On 9 September 2021, the US Customs and Border Protection (CBP) announced that it has uplifted and modified the forced labour findings on Top Glove Corporation Bhd, and that the CBP will permit the importation of disposable gloves made at Top Glove facilities in Malaysia to US effective immediately. The CBP cited Top Glove as an example of a company that did take proactive steps to engage with it to remediate the WRO or Finding.

===COVID-19 pandemic===
In mid-November 2020, several COVID-19 cases were detected in one of the Top Glove dormitories in Klang which has led to an enhanced movement control order being implemented in the surrounding area. By 27 November 2020, more than 4,000 cases were linked to the Top Glove dormitory cluster. On 30 November, the EMCO at Top Glove's dormitories across Malaysia was extended until 14 December. The company were required to temporarily close a total of 28 factories in stages in the area.
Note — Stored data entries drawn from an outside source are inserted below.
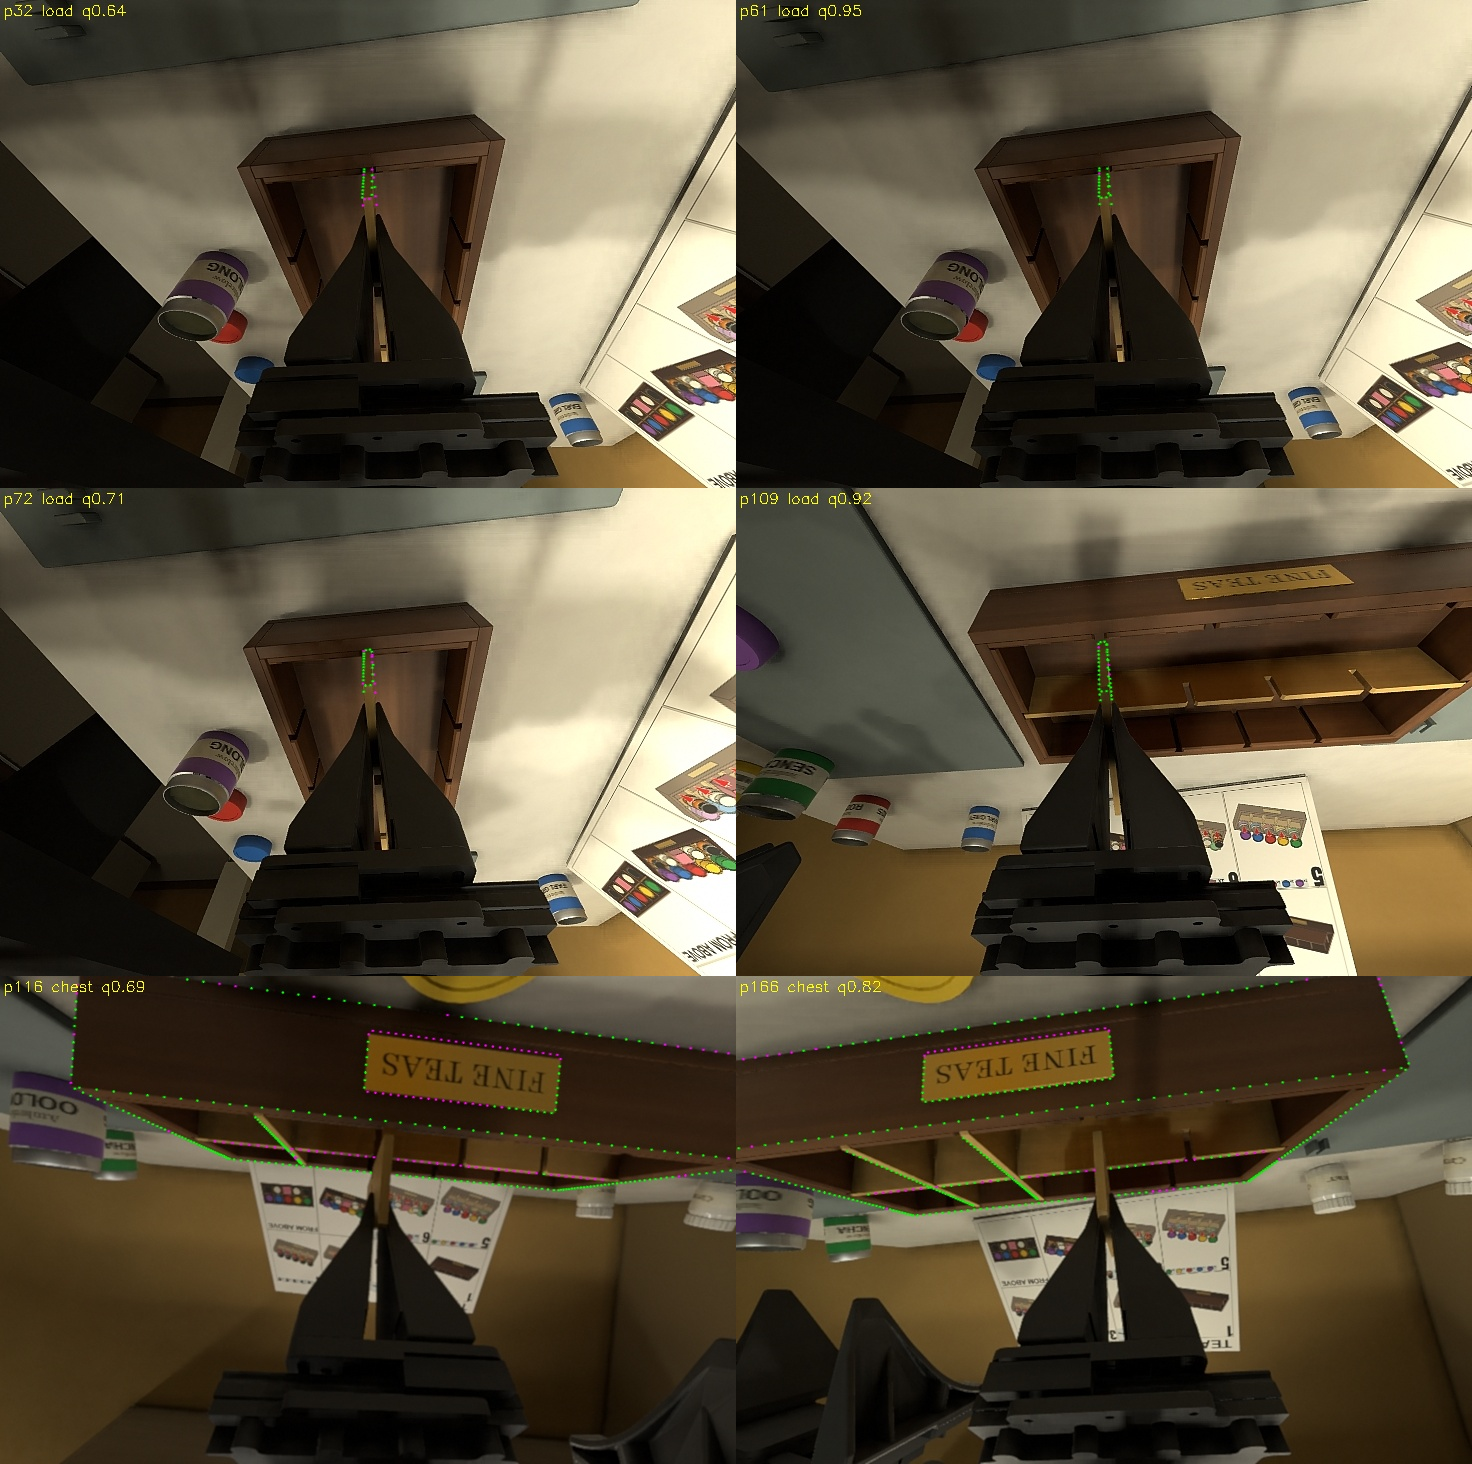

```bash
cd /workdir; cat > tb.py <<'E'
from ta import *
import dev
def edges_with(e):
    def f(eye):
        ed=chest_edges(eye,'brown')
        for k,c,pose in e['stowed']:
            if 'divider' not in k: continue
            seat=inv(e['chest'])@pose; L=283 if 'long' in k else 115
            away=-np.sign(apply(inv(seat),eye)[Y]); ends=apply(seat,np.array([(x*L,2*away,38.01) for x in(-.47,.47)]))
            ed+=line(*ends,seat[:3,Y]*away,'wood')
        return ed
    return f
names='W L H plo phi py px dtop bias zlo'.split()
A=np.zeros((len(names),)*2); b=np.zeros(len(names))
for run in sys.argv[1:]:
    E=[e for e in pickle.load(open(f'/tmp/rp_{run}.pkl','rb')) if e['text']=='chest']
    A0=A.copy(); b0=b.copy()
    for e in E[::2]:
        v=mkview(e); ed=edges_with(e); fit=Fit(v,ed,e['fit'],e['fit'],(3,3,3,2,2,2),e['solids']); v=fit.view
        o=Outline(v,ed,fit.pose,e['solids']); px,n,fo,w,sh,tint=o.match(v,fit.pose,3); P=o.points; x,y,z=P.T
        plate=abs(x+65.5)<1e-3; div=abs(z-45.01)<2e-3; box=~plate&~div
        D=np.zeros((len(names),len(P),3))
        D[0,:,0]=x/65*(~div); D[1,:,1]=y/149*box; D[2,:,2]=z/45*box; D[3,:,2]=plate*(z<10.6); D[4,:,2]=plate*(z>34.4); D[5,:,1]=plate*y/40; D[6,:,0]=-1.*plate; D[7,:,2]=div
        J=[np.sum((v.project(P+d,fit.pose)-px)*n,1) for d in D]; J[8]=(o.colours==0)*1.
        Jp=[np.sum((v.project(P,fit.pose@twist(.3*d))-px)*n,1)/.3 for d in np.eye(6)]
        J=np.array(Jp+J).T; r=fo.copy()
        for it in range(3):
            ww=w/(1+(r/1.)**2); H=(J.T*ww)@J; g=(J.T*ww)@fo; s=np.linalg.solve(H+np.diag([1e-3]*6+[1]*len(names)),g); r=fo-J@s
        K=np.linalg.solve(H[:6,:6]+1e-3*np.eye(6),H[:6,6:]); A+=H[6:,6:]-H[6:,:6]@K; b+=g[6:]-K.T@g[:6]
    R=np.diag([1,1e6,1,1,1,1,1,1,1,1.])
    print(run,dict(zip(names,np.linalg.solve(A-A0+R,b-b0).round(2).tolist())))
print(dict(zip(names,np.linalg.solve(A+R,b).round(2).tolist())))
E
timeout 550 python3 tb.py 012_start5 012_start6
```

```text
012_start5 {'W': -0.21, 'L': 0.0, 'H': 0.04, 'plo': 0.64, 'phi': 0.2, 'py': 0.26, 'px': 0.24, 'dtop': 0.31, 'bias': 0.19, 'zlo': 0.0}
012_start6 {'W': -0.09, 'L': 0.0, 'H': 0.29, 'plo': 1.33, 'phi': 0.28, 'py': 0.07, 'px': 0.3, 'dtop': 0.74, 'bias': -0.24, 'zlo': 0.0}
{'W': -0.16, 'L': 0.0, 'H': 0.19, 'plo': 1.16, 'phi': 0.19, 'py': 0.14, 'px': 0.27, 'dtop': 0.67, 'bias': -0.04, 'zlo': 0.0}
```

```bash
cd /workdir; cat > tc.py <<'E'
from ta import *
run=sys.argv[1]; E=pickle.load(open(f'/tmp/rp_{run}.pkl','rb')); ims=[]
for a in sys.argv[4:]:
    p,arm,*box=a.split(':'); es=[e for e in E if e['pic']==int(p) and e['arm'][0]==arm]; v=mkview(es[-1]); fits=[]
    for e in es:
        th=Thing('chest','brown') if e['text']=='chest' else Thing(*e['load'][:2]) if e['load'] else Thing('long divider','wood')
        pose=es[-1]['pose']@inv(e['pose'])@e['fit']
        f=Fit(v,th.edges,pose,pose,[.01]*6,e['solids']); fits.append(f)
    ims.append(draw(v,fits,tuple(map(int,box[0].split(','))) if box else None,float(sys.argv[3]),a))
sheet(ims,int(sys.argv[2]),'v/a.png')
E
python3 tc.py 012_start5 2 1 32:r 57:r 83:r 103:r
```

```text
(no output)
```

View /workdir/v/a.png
According to a Malay Mail report published on 13 December 2020, several South Asian migrant workers had told the Agence France-Press about "appalling" living conditions including cramped dormitories housing 25 people. These overcrowded conditions had contributed to the spread of COVID-19 within 28 of Top Glove's 41 factories. In response to criticism and publicity, Top Glove announced plans to purchase more workers' accommodation and to build "mega-hostels" equipped with modern amenities that can house 7,300 people. The same day, it was reported that Top Glove had fired a whistleblowing Nepalese migrant worker named Yubaraj Khadka for sharing photos of overcrowded working conditions, which were later picked up by Reuters.

In a radio interview with BFM89.9 on 23 December 2020, Top Glove's Managing Director, Dato’ Lee Kim Meow said the company had established 3 helplines for aggrieved workers, one internal and two staffed by personnel from a consultant firm and an audit firm. Top Glove announced that it would no longer penalise whistleblowers and would establish three helplines for workers’ complaints.

In April 2021, during a media walkabout of Top Glove's workers’ accommodations in Klang and Setia Taipan, the company announced it would be investing up to a total of RM300 million to provide conducive workers' accommodation that comply to the Workers' Minimum Standards of Housing and Amenities Act 1990 (Act 446). Glove manufacturer Top Glove Corp Bhd is working with Independent workers rights specialist, Andy Hall, as it takes measures to improve working and living conditions at its factories.